I recently read Harry and the Dinosaurs Go to School by Ian Whybrow and with illustrations by Adrian Reynolds. I had read a positive review in The Horn Book, and it was really good. It's a good first day of school story, particularly for those going to school for the first time ever, whether pre-school or kindergarten.

Elaine Magliaro said...

Thanks, Jules. "Harry and the Dinosaurs Go to School" sounds like the kind of book young kids would really like. Have Jane Yolen and Mark Teague done a book about dinosaurs going to school, too?

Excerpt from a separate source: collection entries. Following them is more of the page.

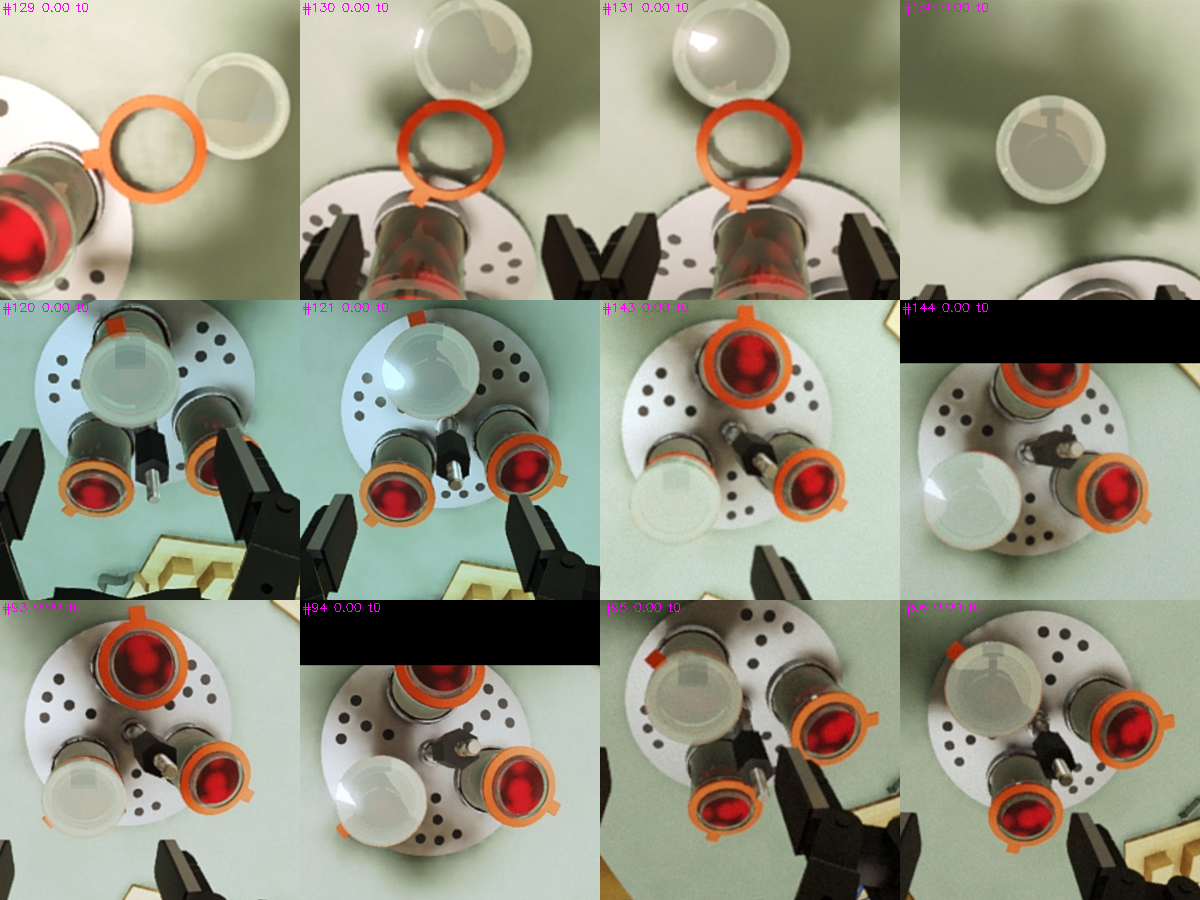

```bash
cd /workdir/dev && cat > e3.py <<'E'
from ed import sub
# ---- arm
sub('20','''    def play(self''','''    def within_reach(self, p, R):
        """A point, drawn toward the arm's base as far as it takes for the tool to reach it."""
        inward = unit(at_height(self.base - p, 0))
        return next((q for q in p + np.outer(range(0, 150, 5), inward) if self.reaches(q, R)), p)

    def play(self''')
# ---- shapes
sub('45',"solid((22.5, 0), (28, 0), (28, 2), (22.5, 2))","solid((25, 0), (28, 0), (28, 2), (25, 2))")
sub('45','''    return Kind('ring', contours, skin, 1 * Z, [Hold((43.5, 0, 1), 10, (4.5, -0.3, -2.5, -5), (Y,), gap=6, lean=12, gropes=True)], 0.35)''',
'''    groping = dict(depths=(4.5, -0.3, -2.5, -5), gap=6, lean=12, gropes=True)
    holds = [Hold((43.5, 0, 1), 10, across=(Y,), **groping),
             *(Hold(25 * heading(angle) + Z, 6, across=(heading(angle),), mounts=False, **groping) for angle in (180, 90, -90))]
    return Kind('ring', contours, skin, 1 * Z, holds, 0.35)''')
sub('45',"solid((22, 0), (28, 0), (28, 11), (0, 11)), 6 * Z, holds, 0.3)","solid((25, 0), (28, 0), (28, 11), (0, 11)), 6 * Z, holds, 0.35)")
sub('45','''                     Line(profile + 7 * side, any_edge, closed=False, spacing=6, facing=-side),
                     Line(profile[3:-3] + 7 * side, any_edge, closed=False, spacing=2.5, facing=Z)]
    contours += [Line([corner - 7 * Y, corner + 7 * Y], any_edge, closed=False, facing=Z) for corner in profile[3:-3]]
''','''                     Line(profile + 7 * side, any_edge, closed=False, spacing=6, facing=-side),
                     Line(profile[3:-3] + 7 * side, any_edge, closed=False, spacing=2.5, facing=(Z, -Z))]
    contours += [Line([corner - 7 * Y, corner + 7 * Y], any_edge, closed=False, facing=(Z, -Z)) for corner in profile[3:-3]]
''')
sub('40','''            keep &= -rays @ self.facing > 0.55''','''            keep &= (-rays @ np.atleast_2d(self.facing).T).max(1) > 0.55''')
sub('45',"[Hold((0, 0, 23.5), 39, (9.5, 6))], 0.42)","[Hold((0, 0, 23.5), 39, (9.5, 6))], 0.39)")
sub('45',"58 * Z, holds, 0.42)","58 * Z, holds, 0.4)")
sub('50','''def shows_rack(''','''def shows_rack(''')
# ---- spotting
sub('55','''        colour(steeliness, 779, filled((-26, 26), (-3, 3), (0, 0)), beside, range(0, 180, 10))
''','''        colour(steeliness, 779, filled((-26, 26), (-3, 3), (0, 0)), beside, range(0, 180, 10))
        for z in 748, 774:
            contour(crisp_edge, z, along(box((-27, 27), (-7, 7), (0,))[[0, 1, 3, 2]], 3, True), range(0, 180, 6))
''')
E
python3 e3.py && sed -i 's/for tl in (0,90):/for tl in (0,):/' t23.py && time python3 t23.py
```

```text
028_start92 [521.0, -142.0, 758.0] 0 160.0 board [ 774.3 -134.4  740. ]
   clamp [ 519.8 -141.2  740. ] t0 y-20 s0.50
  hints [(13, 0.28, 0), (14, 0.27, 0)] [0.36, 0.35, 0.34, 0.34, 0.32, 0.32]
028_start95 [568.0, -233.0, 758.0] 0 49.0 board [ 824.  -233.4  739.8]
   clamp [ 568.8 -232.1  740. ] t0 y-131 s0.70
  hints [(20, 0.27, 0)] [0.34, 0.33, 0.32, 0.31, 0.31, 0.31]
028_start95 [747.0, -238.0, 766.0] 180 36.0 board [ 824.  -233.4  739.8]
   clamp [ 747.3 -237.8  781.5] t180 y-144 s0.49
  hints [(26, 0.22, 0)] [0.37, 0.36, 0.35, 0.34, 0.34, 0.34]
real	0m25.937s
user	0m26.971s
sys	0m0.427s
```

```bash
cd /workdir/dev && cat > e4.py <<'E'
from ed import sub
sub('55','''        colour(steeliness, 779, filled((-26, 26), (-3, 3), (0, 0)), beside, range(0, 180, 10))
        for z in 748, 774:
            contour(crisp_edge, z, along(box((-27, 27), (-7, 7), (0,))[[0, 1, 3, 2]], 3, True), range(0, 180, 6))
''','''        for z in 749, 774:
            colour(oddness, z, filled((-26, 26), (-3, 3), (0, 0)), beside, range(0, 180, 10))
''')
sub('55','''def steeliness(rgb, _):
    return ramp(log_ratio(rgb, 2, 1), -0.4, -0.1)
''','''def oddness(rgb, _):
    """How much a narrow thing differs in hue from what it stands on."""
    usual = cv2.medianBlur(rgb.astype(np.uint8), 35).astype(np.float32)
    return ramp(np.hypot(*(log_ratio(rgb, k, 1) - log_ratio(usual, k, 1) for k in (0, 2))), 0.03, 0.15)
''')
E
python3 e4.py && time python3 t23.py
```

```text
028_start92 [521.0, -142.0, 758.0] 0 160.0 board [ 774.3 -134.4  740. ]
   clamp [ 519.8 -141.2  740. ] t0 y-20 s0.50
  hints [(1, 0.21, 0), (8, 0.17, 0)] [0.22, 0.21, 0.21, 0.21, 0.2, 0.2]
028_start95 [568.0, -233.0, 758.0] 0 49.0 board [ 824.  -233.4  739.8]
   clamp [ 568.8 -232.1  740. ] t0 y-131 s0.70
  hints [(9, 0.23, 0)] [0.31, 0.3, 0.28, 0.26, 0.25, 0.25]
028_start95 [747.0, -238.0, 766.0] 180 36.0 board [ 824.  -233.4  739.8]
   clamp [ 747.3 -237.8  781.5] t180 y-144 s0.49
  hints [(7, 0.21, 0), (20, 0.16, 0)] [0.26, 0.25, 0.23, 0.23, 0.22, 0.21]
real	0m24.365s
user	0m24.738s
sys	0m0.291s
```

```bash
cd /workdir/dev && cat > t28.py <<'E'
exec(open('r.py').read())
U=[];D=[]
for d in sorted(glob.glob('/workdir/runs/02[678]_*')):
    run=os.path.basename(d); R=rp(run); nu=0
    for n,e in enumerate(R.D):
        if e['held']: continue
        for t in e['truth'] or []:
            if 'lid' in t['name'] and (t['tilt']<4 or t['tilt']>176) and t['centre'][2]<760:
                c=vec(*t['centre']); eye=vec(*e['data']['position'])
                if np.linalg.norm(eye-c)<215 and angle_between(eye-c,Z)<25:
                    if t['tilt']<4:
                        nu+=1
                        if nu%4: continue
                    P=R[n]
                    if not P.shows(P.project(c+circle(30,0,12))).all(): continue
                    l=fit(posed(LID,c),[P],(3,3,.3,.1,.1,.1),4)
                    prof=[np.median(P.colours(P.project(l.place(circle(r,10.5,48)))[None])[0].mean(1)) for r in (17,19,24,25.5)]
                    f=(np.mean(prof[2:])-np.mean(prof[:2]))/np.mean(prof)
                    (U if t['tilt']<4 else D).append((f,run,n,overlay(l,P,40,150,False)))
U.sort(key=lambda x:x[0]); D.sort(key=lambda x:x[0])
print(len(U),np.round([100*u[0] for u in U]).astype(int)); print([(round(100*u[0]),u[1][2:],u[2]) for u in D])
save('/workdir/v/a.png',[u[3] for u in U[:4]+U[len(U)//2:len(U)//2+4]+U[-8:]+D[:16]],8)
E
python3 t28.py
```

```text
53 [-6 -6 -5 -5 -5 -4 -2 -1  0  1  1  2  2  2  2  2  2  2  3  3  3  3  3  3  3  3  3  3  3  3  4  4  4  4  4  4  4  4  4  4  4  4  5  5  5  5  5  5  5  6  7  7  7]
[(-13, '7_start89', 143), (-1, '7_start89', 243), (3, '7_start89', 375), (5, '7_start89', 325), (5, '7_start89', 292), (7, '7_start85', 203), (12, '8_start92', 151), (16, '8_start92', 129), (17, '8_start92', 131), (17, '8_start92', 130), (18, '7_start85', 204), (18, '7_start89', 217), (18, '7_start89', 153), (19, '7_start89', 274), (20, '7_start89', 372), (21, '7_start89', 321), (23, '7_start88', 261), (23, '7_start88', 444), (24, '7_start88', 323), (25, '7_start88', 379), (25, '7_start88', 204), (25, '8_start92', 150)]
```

I know there are plenty more school stories and first day of school books. I just included the the titles I have in my personal library.

Anonymous said...

Elaine, I don't know of a Yolen/Teague book about that, but you never know if one will be created.

Elaine Magliaro said...


I stopped by a children's book shop on Wednesday and saw the Yolen/Teague book on display. I think the title is "How Do Dinosaurs Go to School?"

Charlotte said...

The back to school book I think is really needed is the one for the shy parent worried about making friends with the other parents, because if she doesn't her child will never have playdates, and worried even more about whether the teacher will like her...


Andromeda Jazmon said...

I am bookmarking this page for when I get back in my library. Good choices!

Elaine Magliaro said...


Teachers were always asking for books like these at the beginning of the school year, too--and I was always looking for some good school stories to add to our elementary library collection.


Thanks! These are books I have in my personal collection. I know there are many others--but I only wanted to recommend books I had read.